Hi Luke - Sorry you're experiencing trouble.
I've spent a while looking at this. Sliders generally work by loading all of the slides into the DOM, and then showing them one at a time, using JS to show/hide sections as relevant. In the case of Make, the slide markup is built in such a way that the slides are visible, and then they are hidden with JS. Because the relevant JS doesn't fire until the DOM is completely built (document.ready), there can be a slight flicker when the page is not loaded from your browser cache.
I assume that the logic behind this decision was that the slider will degrade "gracefully" when JavaScript is disabled. I put "gracefully" in scare quotes because the slides will, in fact, all appear at the same time, one over the other, so that you have to scroll way down to get to the rest of your page content. This is probably the safe route when building a theme for mass consumption - people may put critical site information in those slides, and it's critical that it's seen by those without JS - but in your case it doesn't make a ton of sense.
For your use case, a better solution is probably this: the first slide should be visible by default, while the rest should be hidden by default. The no-js fallback is that only a single slide is visible. I've implemented this right now on the Commons so that you can see what you think.

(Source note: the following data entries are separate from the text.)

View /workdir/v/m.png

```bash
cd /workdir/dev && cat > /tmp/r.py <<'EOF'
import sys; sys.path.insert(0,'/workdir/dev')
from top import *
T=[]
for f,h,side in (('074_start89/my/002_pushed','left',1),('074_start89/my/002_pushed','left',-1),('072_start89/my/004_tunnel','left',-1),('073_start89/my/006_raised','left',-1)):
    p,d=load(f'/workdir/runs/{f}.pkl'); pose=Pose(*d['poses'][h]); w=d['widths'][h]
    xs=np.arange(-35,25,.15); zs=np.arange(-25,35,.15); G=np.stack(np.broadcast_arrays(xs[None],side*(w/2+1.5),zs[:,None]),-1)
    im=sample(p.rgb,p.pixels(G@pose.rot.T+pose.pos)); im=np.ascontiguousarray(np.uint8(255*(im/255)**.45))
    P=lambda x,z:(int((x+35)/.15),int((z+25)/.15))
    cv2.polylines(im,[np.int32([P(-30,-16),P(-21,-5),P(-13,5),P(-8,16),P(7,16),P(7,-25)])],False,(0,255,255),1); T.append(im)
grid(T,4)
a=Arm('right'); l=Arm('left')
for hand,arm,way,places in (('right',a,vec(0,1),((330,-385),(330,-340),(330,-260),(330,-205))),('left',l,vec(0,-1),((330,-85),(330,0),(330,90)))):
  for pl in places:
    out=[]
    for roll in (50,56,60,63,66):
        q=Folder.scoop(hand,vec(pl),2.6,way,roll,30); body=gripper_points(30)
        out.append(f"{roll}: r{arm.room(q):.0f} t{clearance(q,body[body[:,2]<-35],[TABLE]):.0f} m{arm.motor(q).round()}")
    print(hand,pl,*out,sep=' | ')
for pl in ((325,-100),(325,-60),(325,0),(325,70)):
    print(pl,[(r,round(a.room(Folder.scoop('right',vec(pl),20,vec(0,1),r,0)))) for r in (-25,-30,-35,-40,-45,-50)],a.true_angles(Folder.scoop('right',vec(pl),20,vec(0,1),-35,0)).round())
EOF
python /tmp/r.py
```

Even after this change, there was still a flicker, because the banner element doesn't have a height until the images inside of it have been fully loaded; this means that the paragraphs below ("Thank you for visiting the site...") would briefly show up a few hundred pixels higher than they ought to, before flowing into their proper position. Again, this is a byproduct of the fact that Make is a builder theme meant for general use: page sections need to have dynamic height, and need to flow organically. But since we know that your banner elements are always the same height, we can give the parent an explicit height so that the browser doesn't have to redraw after the banner images are loaded. I've added this bit (height: 415px) to your custom CSS https://tlc.commons.gc.cuny.edu/wp-admin/themes.php?page=custom-user-css%2Fcustom_user_css.php
With these two fixes, I'm no longer getting any flicker, but I've also reloaded the page about 600 times, so my eyes are a bit glazed over. Let me know if it's working for you.